Soviet Cruise Ship



My friend Kristine Gray went on a tour to Europe in 1984 that included a tour of the Baltics and the Soviet Union. She was so smart!

She has always loved history, but how could she have known that I needed the information from her high school era trip for a historical fiction series written thirty years later?





She's doubly smart to have taken pictures and loaded them into a scrapbook. She let me hold onto her book for two years, too. We went out for a three-hour dinner and I recorded her travel log on my phone.

Soviet Cruise Ship, Mikhail Kalinin

I had to show this picture to an Estonian friend who didn't believe me that such a thing existed. See the hammer and sickle? Yes. It is a Soviet cruise ship, devoid of all decoration. This picture captures the name of the ship. It has a wiki page.  Kristine said the accommodations were basic and utilitarian. Beds were made with rough sheets.
The library on board was stocked full of propaganda books about Afghanistan and the joyous Soviet life.

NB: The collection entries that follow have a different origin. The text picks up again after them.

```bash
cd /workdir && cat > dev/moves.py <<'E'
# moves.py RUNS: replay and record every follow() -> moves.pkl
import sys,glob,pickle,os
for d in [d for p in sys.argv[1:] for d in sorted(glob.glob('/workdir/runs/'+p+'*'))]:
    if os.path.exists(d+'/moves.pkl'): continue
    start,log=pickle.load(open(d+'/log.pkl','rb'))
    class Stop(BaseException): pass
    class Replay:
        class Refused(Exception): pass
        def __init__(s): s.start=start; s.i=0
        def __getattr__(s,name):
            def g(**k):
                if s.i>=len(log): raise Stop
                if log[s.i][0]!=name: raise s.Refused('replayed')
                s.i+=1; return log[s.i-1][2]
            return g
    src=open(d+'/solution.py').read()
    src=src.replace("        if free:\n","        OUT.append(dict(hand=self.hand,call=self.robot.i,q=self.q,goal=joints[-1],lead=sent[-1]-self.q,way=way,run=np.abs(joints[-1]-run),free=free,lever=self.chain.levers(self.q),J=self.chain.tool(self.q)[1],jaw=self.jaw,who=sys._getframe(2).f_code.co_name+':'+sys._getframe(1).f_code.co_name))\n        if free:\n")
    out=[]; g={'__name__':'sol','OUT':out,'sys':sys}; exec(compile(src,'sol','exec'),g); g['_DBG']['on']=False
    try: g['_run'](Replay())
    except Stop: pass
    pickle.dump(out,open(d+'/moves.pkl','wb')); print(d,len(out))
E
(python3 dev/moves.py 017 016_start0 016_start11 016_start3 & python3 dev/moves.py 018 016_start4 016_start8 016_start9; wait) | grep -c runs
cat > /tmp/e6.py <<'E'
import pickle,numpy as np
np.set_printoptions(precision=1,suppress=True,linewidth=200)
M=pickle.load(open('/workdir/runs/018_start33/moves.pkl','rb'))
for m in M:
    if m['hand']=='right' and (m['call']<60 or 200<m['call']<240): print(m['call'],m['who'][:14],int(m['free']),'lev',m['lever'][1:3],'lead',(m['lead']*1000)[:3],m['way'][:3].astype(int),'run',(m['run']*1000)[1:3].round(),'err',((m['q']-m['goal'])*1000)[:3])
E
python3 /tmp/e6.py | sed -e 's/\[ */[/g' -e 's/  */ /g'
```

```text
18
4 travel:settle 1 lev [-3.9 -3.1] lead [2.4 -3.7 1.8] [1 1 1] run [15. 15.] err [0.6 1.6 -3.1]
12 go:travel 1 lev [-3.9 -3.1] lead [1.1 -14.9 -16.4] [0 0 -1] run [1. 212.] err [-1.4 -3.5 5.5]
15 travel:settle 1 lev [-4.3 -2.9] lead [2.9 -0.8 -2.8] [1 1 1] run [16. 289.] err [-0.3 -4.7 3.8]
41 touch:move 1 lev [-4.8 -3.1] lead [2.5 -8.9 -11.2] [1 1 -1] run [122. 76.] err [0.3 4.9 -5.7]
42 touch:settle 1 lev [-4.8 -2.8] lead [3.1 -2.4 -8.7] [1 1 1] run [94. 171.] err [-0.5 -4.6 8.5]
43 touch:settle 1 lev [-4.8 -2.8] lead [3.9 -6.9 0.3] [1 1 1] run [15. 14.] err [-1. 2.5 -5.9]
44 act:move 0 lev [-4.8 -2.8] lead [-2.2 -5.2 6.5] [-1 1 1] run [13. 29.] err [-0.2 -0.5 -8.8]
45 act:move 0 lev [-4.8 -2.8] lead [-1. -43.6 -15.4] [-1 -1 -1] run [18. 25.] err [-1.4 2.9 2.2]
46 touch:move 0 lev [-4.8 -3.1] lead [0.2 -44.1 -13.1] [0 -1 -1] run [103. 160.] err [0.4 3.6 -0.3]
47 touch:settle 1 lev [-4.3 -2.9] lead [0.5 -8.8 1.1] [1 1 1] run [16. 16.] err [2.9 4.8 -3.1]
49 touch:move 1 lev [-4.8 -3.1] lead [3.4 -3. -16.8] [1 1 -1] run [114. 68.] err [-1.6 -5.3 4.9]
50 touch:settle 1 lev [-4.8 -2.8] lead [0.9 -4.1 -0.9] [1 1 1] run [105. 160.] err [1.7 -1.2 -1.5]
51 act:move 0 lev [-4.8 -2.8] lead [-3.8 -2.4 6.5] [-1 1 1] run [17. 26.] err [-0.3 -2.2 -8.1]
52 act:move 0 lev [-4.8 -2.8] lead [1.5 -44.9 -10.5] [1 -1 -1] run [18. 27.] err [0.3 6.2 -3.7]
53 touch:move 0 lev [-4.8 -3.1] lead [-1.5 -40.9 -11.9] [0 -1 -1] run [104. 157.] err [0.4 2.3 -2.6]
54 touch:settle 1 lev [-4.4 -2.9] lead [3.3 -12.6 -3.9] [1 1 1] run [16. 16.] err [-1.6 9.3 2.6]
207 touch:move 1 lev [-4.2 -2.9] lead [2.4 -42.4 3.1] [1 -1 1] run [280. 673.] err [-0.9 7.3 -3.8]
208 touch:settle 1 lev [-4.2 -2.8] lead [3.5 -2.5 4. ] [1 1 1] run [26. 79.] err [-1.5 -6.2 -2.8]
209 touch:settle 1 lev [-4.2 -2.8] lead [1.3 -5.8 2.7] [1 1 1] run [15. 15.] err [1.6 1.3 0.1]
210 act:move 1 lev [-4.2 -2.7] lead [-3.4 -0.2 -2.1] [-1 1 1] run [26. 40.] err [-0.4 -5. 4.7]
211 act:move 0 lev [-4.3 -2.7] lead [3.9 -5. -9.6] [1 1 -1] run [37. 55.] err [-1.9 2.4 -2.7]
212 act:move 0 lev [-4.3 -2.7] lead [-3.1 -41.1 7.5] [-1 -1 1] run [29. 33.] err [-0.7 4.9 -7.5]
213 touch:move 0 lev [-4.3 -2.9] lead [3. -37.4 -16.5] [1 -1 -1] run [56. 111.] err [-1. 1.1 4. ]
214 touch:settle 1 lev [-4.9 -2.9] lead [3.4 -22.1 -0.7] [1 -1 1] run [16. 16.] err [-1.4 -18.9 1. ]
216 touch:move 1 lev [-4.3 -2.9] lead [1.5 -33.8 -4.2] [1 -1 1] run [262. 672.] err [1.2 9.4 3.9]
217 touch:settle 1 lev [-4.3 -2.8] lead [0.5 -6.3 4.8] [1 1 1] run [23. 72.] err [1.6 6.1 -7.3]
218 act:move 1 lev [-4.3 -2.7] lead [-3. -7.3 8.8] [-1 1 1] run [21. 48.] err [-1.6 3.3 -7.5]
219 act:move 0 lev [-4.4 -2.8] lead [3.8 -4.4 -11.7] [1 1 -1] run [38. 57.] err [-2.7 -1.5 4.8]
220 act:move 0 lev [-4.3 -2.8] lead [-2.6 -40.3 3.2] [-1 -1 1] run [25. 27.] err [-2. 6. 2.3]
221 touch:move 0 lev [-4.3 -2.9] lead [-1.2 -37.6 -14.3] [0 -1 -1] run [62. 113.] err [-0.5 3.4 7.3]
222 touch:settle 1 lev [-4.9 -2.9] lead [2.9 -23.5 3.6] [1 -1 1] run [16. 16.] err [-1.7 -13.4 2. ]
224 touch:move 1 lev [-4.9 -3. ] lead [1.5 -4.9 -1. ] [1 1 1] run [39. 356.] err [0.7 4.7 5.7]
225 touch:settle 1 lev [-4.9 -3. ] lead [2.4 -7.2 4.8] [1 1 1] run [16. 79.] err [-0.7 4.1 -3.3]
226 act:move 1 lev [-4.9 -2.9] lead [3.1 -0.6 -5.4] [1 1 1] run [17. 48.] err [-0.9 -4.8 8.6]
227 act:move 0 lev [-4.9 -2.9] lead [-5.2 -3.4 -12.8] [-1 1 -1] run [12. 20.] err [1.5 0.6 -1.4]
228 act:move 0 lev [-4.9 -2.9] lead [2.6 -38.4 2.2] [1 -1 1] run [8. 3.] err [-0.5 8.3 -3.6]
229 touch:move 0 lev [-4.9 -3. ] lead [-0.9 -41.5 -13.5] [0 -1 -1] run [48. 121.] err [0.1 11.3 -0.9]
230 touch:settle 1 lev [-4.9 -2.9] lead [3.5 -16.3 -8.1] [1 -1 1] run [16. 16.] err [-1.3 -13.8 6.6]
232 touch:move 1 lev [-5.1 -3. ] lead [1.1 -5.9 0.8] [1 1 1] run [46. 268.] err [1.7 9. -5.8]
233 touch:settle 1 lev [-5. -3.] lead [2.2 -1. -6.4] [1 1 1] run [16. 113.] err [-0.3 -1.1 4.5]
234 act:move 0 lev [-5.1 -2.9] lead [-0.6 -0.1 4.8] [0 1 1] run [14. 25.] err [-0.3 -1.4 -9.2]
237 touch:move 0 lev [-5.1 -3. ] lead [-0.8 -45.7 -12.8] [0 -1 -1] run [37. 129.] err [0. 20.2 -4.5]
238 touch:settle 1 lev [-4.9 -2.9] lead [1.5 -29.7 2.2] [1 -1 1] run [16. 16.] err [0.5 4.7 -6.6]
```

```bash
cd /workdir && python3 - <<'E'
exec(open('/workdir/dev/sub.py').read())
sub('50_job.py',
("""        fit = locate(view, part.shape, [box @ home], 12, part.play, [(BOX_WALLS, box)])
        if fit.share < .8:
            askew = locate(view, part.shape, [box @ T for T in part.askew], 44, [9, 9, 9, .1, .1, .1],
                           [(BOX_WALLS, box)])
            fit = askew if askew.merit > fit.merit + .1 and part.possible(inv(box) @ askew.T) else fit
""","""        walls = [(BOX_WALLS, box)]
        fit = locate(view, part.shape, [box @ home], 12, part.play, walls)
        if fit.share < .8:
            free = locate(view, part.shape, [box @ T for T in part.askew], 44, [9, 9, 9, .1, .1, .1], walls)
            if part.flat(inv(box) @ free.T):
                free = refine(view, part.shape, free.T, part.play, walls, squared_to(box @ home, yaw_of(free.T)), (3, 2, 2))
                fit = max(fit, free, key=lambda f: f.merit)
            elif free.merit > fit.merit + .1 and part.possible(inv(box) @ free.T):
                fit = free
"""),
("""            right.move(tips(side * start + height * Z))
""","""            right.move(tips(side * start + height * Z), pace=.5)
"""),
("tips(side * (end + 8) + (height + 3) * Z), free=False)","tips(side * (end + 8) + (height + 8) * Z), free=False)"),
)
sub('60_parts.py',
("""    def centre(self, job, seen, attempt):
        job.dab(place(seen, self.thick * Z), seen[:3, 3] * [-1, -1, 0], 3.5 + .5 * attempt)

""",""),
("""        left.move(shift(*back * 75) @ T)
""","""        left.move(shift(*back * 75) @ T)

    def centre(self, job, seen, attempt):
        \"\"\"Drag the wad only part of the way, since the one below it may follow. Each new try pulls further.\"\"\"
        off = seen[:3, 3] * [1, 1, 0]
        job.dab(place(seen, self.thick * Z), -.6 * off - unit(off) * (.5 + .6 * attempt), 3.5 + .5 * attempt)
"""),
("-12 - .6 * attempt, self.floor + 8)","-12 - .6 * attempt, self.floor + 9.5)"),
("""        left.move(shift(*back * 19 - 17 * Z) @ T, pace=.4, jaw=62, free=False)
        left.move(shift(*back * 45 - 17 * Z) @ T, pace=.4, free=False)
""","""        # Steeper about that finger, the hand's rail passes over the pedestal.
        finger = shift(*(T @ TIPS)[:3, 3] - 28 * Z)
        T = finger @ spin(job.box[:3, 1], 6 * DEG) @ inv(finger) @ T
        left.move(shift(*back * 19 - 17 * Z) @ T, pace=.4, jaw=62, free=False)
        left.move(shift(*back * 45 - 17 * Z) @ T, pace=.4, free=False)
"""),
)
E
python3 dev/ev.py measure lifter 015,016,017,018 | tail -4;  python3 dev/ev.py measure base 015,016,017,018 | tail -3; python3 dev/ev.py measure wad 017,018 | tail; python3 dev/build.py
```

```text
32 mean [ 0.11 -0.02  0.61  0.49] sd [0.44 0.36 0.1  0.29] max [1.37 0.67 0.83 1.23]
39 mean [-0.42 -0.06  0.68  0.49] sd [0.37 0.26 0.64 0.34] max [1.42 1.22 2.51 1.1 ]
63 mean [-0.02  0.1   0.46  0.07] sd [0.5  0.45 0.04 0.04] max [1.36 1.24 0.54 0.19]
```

The Baltic Shipping Company.

You were only chosen to work on the ships if you had strong family ties to people who lived under Soviet rule. At port, a worker could only disembark with two other crew members. Defectors must be kept away from opportunity and temptation. The buddy system was a mandatory precaution.


Russian chocolate from the ship gift shop.

stamped bags from the ship gift shop




Kristine snuck some pictures before having to put the camera away. If you bring a camera into the customs area, it could be opened, exposing all the film. I guess the cameras had to be empty. There are areas forbidden to take pictures. Near tourist sites are okay, so you would have to use all your film to be safe.




The port building. Lenin is the first to welcome visitors.




Propaganda everywhere. Look at the happy, happy people pictured.




Only the old, who remembered religion, were in the Russian Orthodox church. The The Communist ideal outlawed religious practices, fearing it would unite people against the regime, and fearing that religion would be a source of power over the Soviet government.

Leningrad memorial in Victory Square.


I don't remember if this is a postcard. There is an underground memorial for all the people who survived the Nazi occupation and isolation for over two years. Roughly a million people died from starvation or bombings.




Above is a receipt for amber beads from Leningrad.




This one is from Tallinn, Estonia. These papers are tissue thin. The darker rectangle on both are from the lid of my scanner.


Kristine Makowski Gray, 1984
Thank you, Kristine, for going on your cruise when you were a teen. Here she is posing with the cliffs of Dover behind her.